Eu amanhã

Data 08/02/2009 14:27:57 | Tópico: Poemas -> Reflexão



Antônio Antunes Almeida



Vejo-me amanhã com tuas pernas hoje vacilantes, porque os músculos cansados já não respondem ao esforço mobilizado pela vontade.

Vejo-me amanhã com teus braços hoje já sem forças, porque o desgaste natural do tempo já impossibilita à necessária destreza que a idade consome.

Vejo-me amanhã com tuas mãos hoje trêmulas e marcadas, porque à energia debilitada já não flui como antes.

Vejo-me amanhã com teus olhos hoje deficientes e opacos, porque às trilhas nervosas já desgastadas impossibilitam o trafego da luz.

Vejo-me amanhã com teus ouvidos hoje silenciosos, porque às fibras já endurecidas pela saturação do tempo não permitem as vibrações necessárias ao som.

Vejo-me amanhã com tua boca hoje repetitiva ou calada, porque os estímulos nervosos já cansados não correspondem precisamente ao cérebro também fatigado.

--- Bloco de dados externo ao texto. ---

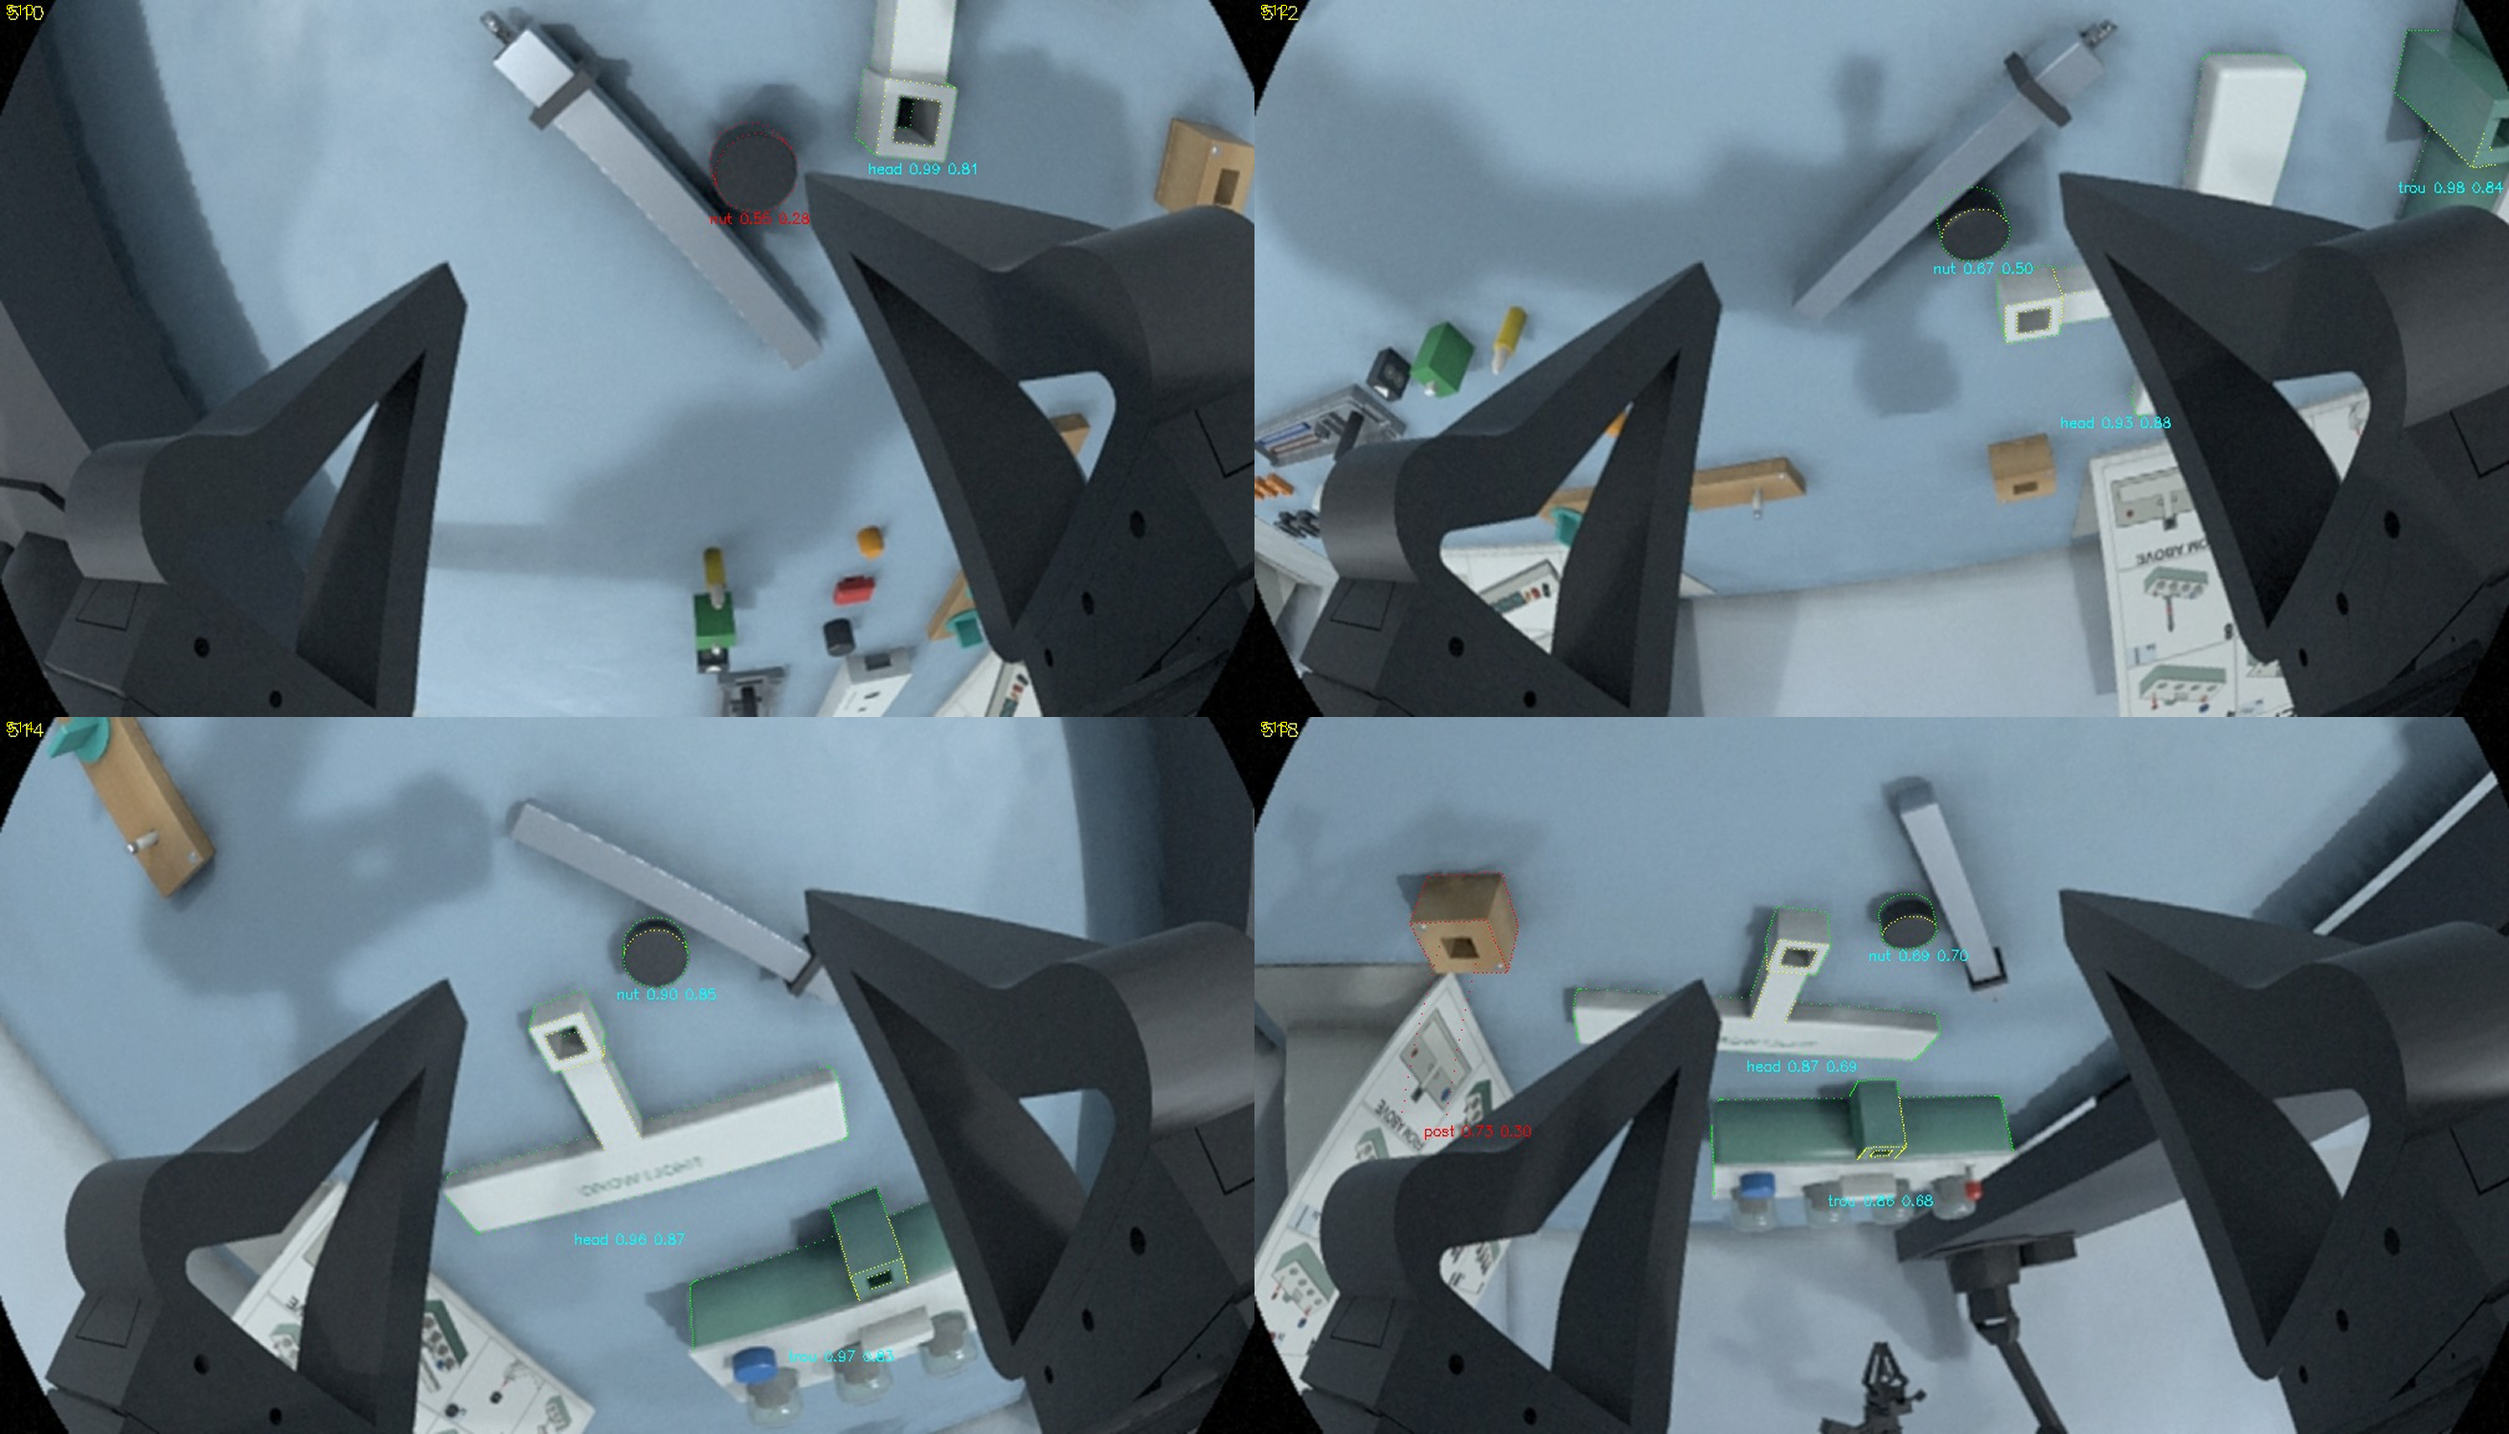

Vejo-me amanhã com teu rosto hoje enrugado, porque a pele desnutrida, desidratada, carcomida pelos verões da vida já não tem mais o tônus de antes.

Vejo-me amanhã na tua solidão hoje vivida, porque os assuntos já não correspondem à atualidade e as reminiscências já não interessam mais.

Vejo-me amanhã no teu leito hoje abandonado em algum asilo, porque já não produzo mais e a presença desconforta os familiares porque o assunto é repetitivo.

Vejo-me amanhã no teu catre hoje tristonho de morte, rodeado de hipócritas lágrimas, porque à hora é chegada e a média é necessária.

Vejo-me amanhã na tua campa hoje silenciosa e calma, porque as trombetas soaram e fora feito o convite à vida.

Vejo-me amanhã quando hoje olho para o alto e lá estou eu a brilhar. Iluminando com todo carinho e amor, o caminho daqueles que amei na vida terrena, para que as pedras não firam os teus pés nem os espinhos à pele, daqueles que comigo hoje cruzam calados ou me desprezam sem entender, que o carinho, a bondade e a paciência são a tríplice argamassa na construção da ponte que nos leva a Deus.